Great advice, hurts but definitely so true.
Ozymandias
wrote on November 3 2009 @ 10:16 pm: [report]
Wow, you’re officially my hero. Great advice.
Shriekback68
wrote on November 3 2009 @ 11:01 pm: [report]
Why is everyone bashing on Zac?? While the guy sounds like a bit of a chump, at least he’s being HONEST. And she’s agreeing to sleep with him!!
What the hell do you guys want from him? Do you want him to fake it until they make it? Sheesh.
og217
wrote on November 4 2009 @ 03:17 am: [report]
I don’t think people are bashing on the guy. He is taking his “friend” at her word - that she’s over her crush, and he believes that women are capable of just having sex for fun - what women want men to believe! I don’t see how he’s a bad guy for believing his friend and going with the flow. I bet he didn’t seduce this girl, either. She orchestrated the roommate arrangement and then probably came on to him.
DancingGeek
wrote on November 4 2009 @ 07:13 pm: [report]
FWB can be difficult, whenever you’re getting all close and cuddly with someone, the hormones do have an effect, moreso on women I think. The FWB thing can stand in the way of you finding someone who does want to be with you. In the other hand, if you know you;re not ready for something serious it can be a perfect arrangement.
VX967
wrote on November 5 2009 @ 02:13 pm: [report]
Wendy is wrong. This guy is open and honest. He doesn’t want a gf and the sex is ok so why waste time with the “dating” scene. It is her who does not have respect!! He is truthful so why make him the “bad guy”?
It is not about respecting yourself it is looking in the mirror an seeing the truth. He is not into a relationship.
wonderfultonight
wrote on November 5 2009 @ 05:58 pm: [report]
There is no way this gal is going to get “more” from her buddy than sex.
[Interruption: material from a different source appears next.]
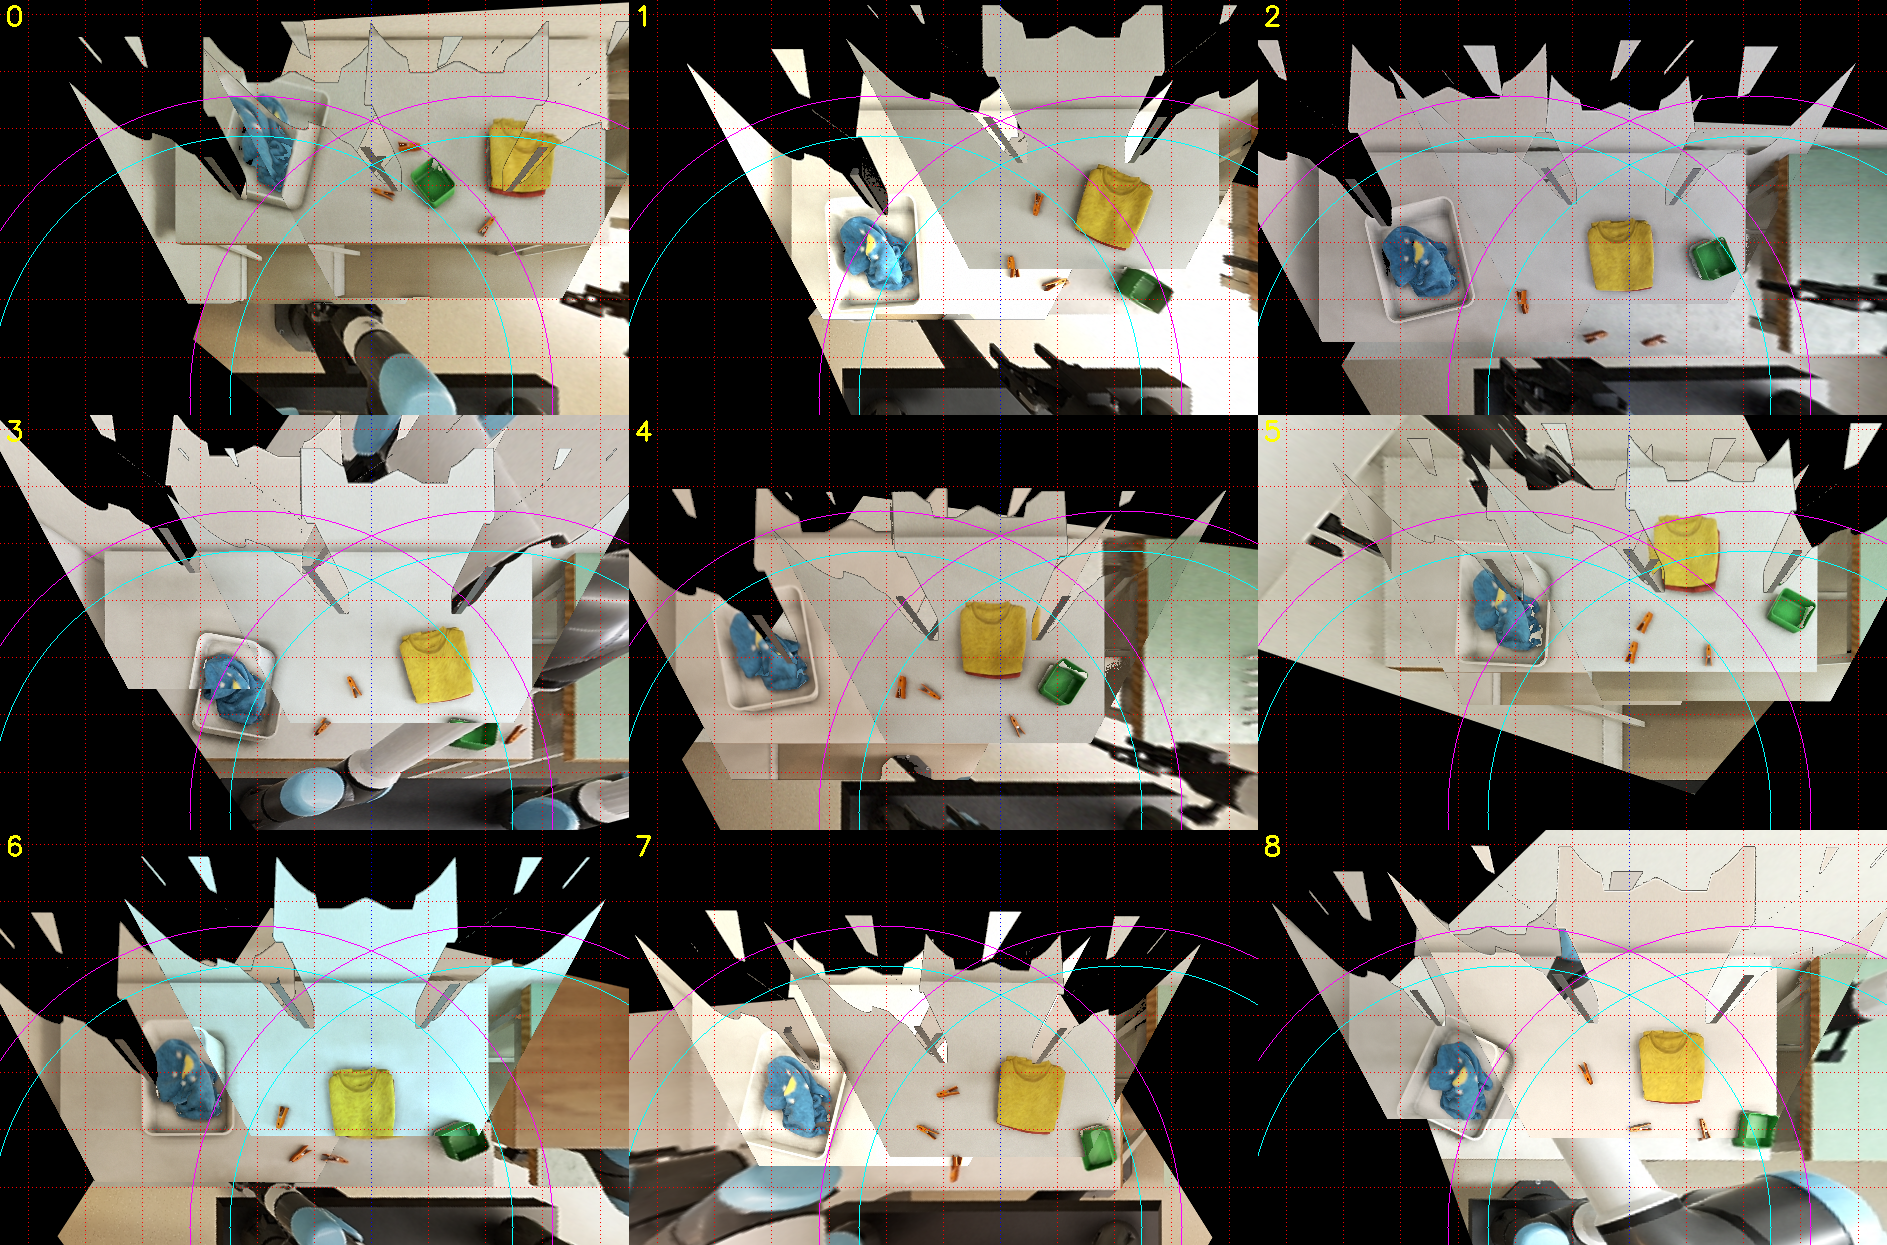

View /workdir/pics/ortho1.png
He has already told her that. She needs to treat this more as the breakup of a relationship than hoping he will somehow morph into a steady BF.
First, she has to stop the sex - I know that’s very very hard when he’s so convenient and the sexual chemistry is already there. At the same time, she should be looking for a new place to live and put some physical distance between them.
Then hopefully she’ll be able to move on from this situation and date others. It will be hard at first, but this guy told her three years ago that he was not interested in being her SO. Long past time to take that to heart.
Shelbs305
wrote on November 8 2009 @ 01:40 pm: [report]
i remeber i was once in this very situation myself. Being young and so sexual charged can really get the better of you, yet i learnd from my mistakes. At the young age of 19, i’ve realized #&@$% mean nothing but trouble: i stear clear of guys who want to be one!
girl you need to drop this guy and find someone who want use you anymore!
Vfab
wrote on November 9 2009 @ 08:15 pm: [report]
Wendy keeps it real.
wilfredtr
wrote on November 9 2009 @ 09:10 pm: [report]
Your answer is right on.
dwightmlee
wrote on November 10 2009 @ 05:01 am: [report]
Absolutely could not be more accurate , or better advice!
Rrose Selavy
wrote on November 10 2009 @ 12:30 pm: [report]
Generally, sex ruins a friendship. Relationships require romance. Long-term relationships need commitment on top of that.